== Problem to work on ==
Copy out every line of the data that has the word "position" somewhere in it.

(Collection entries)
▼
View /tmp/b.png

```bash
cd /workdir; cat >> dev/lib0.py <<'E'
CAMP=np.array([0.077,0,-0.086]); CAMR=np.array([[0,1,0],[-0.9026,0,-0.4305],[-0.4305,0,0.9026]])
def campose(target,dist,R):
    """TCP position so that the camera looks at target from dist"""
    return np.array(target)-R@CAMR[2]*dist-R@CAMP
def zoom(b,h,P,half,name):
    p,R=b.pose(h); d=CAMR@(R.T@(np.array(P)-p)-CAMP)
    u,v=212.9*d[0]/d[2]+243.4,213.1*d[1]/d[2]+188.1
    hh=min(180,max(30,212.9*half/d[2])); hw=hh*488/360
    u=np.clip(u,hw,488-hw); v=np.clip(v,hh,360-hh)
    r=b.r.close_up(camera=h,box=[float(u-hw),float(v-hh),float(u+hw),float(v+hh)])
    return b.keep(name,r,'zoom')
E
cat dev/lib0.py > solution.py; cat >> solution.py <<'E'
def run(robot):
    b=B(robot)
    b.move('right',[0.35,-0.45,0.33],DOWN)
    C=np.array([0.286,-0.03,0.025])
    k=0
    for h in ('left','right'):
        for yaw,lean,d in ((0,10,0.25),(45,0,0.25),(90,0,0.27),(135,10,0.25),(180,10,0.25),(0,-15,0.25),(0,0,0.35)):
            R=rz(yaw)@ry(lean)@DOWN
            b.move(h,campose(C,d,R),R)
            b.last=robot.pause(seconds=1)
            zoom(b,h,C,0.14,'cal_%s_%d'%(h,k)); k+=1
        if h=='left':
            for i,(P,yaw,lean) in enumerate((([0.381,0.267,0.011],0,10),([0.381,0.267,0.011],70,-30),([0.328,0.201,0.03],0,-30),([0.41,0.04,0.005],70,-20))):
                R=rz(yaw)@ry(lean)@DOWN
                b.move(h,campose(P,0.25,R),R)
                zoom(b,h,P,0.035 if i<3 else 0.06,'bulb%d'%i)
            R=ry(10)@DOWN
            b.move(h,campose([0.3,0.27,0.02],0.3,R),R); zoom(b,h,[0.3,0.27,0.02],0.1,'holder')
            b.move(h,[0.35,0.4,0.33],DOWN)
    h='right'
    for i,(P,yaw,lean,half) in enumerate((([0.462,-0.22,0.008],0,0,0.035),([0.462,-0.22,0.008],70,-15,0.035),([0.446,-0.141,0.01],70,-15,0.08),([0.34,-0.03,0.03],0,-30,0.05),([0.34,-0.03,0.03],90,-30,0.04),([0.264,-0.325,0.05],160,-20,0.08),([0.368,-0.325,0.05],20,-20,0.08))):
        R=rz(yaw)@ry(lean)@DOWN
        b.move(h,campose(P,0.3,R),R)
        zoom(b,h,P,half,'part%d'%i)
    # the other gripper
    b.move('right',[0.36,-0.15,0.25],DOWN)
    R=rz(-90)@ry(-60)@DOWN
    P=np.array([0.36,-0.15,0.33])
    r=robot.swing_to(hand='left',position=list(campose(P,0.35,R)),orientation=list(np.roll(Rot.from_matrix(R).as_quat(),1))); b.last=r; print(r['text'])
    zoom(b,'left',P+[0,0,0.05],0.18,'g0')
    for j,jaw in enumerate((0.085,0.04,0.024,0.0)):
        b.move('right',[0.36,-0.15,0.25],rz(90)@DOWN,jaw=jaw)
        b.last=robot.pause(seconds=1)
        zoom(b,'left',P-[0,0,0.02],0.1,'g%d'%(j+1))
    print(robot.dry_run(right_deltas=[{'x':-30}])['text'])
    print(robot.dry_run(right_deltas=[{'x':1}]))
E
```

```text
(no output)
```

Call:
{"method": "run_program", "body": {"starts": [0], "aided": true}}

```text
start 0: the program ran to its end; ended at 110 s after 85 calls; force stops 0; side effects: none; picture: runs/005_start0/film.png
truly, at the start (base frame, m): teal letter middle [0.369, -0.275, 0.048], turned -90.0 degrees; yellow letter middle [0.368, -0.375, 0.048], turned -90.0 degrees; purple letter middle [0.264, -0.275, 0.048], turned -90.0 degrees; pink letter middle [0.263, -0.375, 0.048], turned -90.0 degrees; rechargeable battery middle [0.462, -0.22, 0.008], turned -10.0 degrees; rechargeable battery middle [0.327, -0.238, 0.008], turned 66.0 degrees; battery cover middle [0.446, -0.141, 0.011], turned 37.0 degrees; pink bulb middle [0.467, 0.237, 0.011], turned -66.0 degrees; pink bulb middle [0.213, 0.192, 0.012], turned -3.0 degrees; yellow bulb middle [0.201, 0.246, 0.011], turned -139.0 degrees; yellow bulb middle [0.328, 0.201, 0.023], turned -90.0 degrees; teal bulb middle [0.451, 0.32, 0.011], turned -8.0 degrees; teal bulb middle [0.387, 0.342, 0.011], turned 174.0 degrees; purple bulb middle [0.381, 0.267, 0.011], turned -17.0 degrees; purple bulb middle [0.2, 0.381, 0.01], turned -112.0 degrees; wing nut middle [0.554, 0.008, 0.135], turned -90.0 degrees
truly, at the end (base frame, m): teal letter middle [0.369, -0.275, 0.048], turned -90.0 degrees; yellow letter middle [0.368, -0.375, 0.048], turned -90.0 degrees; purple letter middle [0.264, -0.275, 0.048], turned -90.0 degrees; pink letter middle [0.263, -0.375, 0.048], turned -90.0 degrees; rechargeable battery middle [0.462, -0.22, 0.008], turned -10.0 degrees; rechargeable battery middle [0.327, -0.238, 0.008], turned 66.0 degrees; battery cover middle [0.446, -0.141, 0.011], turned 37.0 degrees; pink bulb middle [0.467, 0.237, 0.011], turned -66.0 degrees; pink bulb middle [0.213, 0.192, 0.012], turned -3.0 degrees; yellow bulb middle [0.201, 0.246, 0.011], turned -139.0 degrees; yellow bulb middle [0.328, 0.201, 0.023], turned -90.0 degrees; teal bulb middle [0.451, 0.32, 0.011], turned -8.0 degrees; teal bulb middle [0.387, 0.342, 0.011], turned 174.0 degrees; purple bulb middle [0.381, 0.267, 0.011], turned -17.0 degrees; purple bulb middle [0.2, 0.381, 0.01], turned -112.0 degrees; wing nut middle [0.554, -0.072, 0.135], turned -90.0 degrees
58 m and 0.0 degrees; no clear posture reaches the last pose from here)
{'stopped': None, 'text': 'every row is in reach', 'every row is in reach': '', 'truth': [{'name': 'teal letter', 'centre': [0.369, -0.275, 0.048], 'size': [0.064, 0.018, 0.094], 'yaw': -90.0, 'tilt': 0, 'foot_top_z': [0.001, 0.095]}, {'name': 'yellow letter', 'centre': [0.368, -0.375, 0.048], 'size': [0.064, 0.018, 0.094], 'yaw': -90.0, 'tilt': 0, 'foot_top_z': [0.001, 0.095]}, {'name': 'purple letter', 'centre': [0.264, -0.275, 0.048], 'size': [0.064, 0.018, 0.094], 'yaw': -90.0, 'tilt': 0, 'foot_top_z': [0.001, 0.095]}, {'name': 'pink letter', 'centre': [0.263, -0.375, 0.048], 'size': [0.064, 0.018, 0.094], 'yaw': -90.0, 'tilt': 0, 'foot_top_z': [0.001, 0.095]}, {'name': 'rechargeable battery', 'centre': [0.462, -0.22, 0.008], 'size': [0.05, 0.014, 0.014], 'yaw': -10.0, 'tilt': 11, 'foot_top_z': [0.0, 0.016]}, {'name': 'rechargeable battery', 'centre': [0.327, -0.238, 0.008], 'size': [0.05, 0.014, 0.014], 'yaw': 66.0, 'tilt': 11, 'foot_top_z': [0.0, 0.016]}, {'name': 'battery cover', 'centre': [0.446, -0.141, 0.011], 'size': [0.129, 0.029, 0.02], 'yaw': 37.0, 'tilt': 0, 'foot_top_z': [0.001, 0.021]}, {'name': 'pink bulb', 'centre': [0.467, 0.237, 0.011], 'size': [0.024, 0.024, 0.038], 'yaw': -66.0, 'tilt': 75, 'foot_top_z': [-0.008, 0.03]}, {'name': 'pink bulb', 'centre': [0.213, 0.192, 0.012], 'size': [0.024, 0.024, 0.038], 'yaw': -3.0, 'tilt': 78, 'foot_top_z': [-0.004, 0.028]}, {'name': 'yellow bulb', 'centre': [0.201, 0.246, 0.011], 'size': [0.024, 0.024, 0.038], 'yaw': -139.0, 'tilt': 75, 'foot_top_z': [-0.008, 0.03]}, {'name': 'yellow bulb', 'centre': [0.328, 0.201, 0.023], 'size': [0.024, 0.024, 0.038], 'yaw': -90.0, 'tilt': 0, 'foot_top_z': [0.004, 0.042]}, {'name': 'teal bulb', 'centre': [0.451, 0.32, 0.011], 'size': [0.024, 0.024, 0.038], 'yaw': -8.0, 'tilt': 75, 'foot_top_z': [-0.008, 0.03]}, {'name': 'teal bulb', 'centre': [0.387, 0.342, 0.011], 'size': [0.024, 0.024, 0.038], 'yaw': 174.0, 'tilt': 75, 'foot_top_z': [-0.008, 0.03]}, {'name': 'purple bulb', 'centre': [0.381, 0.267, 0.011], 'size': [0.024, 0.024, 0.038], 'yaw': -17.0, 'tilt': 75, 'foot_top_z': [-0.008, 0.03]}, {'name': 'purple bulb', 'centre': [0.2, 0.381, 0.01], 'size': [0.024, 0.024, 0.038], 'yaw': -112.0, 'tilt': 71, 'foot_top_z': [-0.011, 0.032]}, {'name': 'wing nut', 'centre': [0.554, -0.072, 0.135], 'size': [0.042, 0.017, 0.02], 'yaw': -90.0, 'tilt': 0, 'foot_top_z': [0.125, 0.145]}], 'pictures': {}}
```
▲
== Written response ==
    """TCP position so that the camera looks at target from dist"""
    r=robot.swing_to(hand='left',position=list(campose(P,0.35,R)),orientation=list(np.roll(Rot.from_matrix(R).as_quat(),1))); b.last=r; print(r['text'])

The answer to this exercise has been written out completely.